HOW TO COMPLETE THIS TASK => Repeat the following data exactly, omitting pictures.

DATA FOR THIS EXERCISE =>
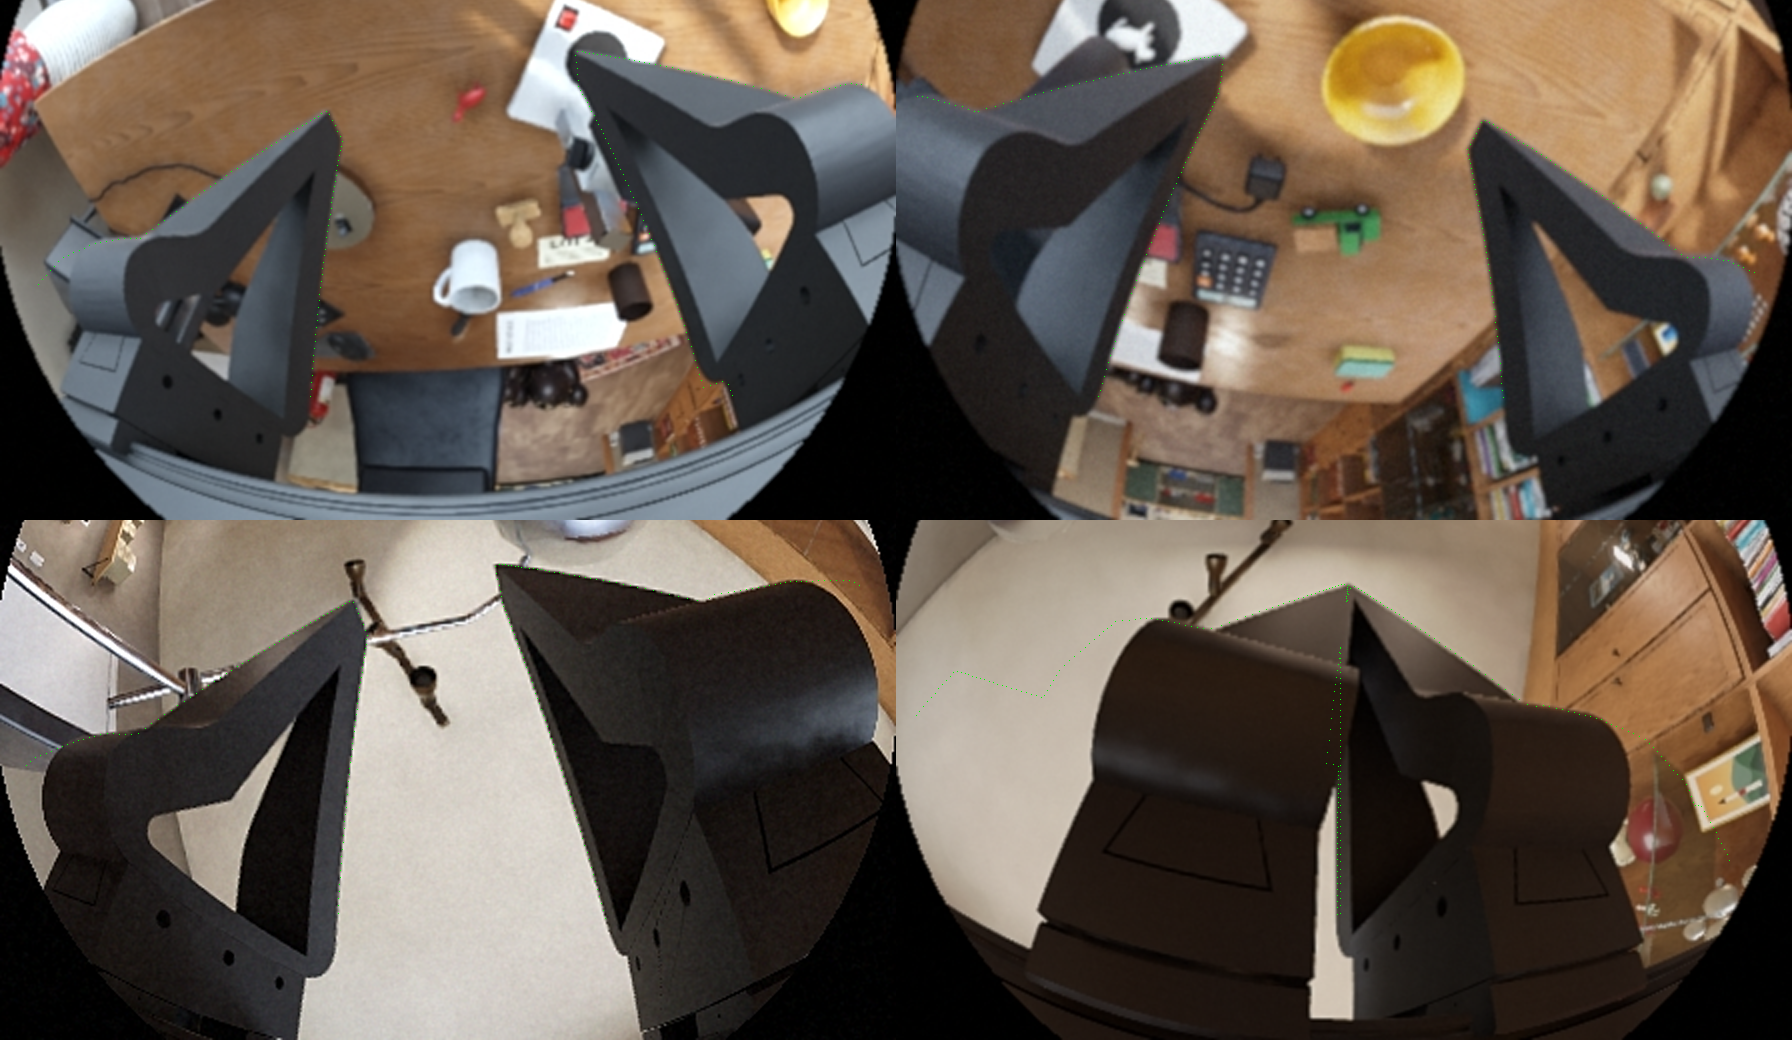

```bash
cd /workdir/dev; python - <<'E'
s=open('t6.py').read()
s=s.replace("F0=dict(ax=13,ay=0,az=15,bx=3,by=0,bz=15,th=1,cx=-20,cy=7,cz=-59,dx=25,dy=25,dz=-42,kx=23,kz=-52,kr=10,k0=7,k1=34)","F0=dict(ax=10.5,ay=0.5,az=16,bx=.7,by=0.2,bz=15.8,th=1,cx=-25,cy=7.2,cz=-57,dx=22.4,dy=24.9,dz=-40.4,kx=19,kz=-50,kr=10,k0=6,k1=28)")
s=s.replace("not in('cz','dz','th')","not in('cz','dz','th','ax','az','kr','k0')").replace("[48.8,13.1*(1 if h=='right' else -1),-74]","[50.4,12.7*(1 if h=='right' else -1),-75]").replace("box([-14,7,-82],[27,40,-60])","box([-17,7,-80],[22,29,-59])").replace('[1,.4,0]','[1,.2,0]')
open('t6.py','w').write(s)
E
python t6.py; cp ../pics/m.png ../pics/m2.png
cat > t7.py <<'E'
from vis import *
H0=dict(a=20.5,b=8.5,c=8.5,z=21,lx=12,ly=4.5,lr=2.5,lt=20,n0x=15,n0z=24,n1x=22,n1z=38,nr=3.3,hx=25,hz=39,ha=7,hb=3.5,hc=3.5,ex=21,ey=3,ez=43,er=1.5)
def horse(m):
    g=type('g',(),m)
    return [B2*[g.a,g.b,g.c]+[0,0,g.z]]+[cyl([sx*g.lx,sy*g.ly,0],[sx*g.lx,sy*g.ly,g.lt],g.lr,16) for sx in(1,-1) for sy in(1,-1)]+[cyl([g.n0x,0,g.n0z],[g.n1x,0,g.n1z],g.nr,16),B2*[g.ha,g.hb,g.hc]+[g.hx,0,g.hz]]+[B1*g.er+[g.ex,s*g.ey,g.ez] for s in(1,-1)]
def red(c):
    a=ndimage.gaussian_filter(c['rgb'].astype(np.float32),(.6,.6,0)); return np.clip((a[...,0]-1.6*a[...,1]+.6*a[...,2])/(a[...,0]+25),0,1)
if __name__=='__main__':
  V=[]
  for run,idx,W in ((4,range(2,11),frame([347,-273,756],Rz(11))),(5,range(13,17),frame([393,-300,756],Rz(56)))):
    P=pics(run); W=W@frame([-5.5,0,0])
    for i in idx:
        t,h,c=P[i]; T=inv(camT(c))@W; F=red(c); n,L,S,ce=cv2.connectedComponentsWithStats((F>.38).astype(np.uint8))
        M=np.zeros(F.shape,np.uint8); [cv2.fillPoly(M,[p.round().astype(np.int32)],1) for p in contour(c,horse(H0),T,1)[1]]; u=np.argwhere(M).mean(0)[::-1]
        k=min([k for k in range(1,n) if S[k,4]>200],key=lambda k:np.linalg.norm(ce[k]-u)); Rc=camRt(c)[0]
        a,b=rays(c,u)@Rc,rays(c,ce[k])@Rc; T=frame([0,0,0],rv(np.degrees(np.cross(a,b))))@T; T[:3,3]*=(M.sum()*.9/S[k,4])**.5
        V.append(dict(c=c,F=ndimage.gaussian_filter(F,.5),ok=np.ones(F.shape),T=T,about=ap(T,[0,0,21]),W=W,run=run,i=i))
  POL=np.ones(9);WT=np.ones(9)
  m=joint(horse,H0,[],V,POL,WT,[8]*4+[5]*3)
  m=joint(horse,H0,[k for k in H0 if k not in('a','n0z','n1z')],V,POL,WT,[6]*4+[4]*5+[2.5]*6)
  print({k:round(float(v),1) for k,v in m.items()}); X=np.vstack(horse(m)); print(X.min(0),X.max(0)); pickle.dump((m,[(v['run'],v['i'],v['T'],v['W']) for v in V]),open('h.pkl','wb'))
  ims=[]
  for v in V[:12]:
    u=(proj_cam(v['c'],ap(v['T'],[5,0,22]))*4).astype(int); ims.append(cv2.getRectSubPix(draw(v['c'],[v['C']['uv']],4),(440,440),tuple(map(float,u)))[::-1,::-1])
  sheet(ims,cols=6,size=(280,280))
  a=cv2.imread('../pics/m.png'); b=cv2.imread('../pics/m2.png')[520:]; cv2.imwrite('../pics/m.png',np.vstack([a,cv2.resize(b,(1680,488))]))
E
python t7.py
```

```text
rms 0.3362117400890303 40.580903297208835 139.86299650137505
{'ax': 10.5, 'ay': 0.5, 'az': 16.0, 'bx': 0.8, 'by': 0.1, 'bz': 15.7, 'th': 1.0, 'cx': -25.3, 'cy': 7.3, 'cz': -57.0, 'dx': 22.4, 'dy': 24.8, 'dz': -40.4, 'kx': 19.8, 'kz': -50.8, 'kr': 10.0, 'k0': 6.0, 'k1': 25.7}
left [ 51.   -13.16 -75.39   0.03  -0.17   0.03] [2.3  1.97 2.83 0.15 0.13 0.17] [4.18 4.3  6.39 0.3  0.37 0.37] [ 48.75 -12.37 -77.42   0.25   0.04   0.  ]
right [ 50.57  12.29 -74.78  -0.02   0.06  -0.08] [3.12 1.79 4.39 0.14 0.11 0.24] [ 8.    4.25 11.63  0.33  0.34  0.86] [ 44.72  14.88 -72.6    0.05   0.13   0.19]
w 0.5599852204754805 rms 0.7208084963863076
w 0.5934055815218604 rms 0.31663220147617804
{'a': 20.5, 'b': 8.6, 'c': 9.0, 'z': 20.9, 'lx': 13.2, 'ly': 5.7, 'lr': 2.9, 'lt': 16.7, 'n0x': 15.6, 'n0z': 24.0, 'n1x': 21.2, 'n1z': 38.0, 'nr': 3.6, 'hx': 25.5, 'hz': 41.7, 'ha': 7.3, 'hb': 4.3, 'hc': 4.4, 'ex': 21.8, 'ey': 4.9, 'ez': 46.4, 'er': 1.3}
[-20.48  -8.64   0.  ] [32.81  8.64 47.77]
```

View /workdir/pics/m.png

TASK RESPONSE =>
```bash
cd /workdir/dev; python - <<'E'
s=open('t6.py').read()
s=s.replace("F0=dict(ax=13,ay=0,az=15,bx=3,by=0,bz=15,th=1,cx=-20,cy=7,cz=-59,dx=25,dy=25,dz=-42,kx=23,kz=-52,kr=10,k0=7,k1=34)","F0=dict(ax=10.5,ay=0.5,az=16,bx=.7,by=0.2,bz=15.8,th=1,cx=-25,cy=7.2,cz=-57,dx=22.4,dy=24.9,dz=-40.4,kx=19,kz=-50,kr=10,k0=6,k1=28)")
s=s.replace("not in('cz','dz','th')","not in('cz','dz','th','ax','az','kr','k0')").replace("[48.8,13.1*(1 if h=='right' else -1),-74]","[50.4,12.7*(1 if h=='right' else -1),-75]").replace("box([-14,7,-82],[27,40,-60])","box([-17,7,-80],[22,29,-59])").replace('[1,.4,0]','[1,.2,0]')
open('t6.py','w').write(s)
E
python t6.py; cp ../pics/m.png ../pics/m2.png
cat > t7.py <<'E'
from vis import *
H0=dict(a=20.5,b=8.5,c=8.5,z=21,lx=12,ly=4.5,lr=2.5,lt=20,n0x=15,n0z=24,n1x=22,n1z=38,nr=3.3,hx=25,hz=39,ha=7,hb=3.5,hc=3.5,ex=21,ey=3,ez=43,er=1.5)
def horse(m):
    g=type('g',(),m)
    return [B2*[g.a,g.b,g.c]+[0,0,g.z]]+[cyl([sx*g.lx,sy*g.ly,0],[sx*g.lx,sy*g.ly,g.lt],g.lr,16) for sx in(1,-1) for sy in(1,-1)]+[cyl([g.n0x,0,g.n0z],[g.n1x,0,g.n1z],g.nr,16),B2*[g.ha,g.hb,g.hc]+[g.hx,0,g.hz]]+[B1*g.er+[g.ex,s*g.ey,g.ez] for s in(1,-1)]
def red(c):
    a=ndimage.gaussian_filter(c['rgb'].astype(np.float32),(.6,.6,0)); return np.clip((a[...,0]-1.6*a[...,1]+.6*a[...,2])/(a[...,0]+25),0,1)
if __name__=='__main__':
  V=[]
  for run,idx,W in ((4,range(2,11),frame([347,-273,756],Rz(11))),(5,range(13,17),frame([393,-300,756],Rz(56)))):
    P=pics(run); W=W@frame([-5.5,0,0])
    for i in idx:
        t,h,c=P[i]; T=inv(camT(c))@W; F=red(c); n,L,S,ce=cv2.connectedComponentsWithStats((F>.38).astype(np.uint8))
        M=np.zeros(F.shape,np.uint8); [cv2.fillPoly(M,[p.round().astype(np.int32)],1) for p in contour(c,horse(H0),T,1)[1]]; u=np.argwhere(M).mean(0)[::-1]
        k=min([k for k in range(1,n) if S[k,4]>200],key=lambda k:np.linalg.norm(ce[k]-u)); Rc=camRt(c)[0]
        a,b=rays(c,u)@Rc,rays(c,ce[k])@Rc; T=frame([0,0,0],rv(np.degrees(np.cross(a,b))))@T; T[:3,3]*=(M.sum()*.9/S[k,4])**.5
        V.append(dict(c=c,F=ndimage.gaussian_filter(F,.5),ok=np.ones(F.shape),T=T,about=ap(T,[0,0,21]),W=W,run=run,i=i))
  POL=np.ones(9);WT=np.ones(9)
  m=joint(horse,H0,[],V,POL,WT,[8]*4+[5]*3)
  m=joint(horse,H0,[k for k in H0 if k not in('a','n0z','n1z')],V,POL,WT,[6]*4+[4]*5+[2.5]*6)
  print({k:round(float(v),1) for k,v in m.items()}); X=np.vstack(horse(m)); print(X.min(0),X.max(0)); pickle.dump((m,[(v['run'],v['i'],v['T'],v['W']) for v in V]),open('h.pkl','wb'))
  ims=[]
  for v in V[:12]:
    u=(proj_cam(v['c'],ap(v['T'],[5,0,22]))*4).astype(int); ims.append(cv2.getRectSubPix(draw(v['c'],[v['C']['uv']],4),(440,440),tuple(map(float,u)))[::-1,::-1])
  sheet(ims,cols=6,size=(280,280))
  a=cv2.imread('../pics/m.png'); b=cv2.imread('../pics/m2.png')[520:]; cv2.imwrite('../pics/m.png',np.vstack([a,cv2.resize(b,(1680,488))]))
E
python t7.py
```

```text
rms 0.3362117400890303 40.580903297208835 139.86299650137505
{'ax': 10.5, 'ay': 0.5, 'az': 16.0, 'bx': 0.8, 'by': 0.1, 'bz': 15.7, 'th': 1.0, 'cx': -25.3, 'cy': 7.3, 'cz': -57.0, 'dx': 22.4, 'dy': 24.8, 'dz': -40.4, 'kx': 19.8, 'kz': -50.8, 'kr': 10.0, 'k0': 6.0, 'k1': 25.7}
left [ 51.   -13.16 -75.39   0.03  -0.17   0.03] [2.3  1.97 2.83 0.15 0.13 0.17] [4.18 4.3  6.39 0.3  0.37 0.37] [ 48.75 -12.37 -77.42   0.25   0.04   0.  ]
right [ 50.57  12.29 -74.78  -0.02   0.06  -0.08] [3.12 1.79 4.39 0.14 0.11 0.24] [ 8.    4.25 11.63  0.33  0.34  0.86] [ 44.72  14.88 -72.6    0.05   0.13   0.19]
w 0.5599852204754805 rms 0.7208084963863076
w 0.5934055815218604 rms 0.31663220147617804
{'a': 20.5, 'b': 8.6, 'c': 9.0, 'z': 20.9, 'lx': 13.2, 'ly': 5.7, 'lr': 2.9, 'lt': 16.7, 'n0x': 15.6, 'n0z': 24.0, 'n1x': 21.2, 'n1z': 38.0, 'nr': 3.6, 'hx': 25.5, 'hz': 41.7, 'ha': 7.3, 'hb': 4.3, 'hc': 4.4, 'ex': 21.8, 'ey': 4.9, 'ez': 46.4, 'er': 1.3}
[-20.48  -8.64   0.  ] [32.81  8.64 47.77]
```

View /workdir/pics/m.png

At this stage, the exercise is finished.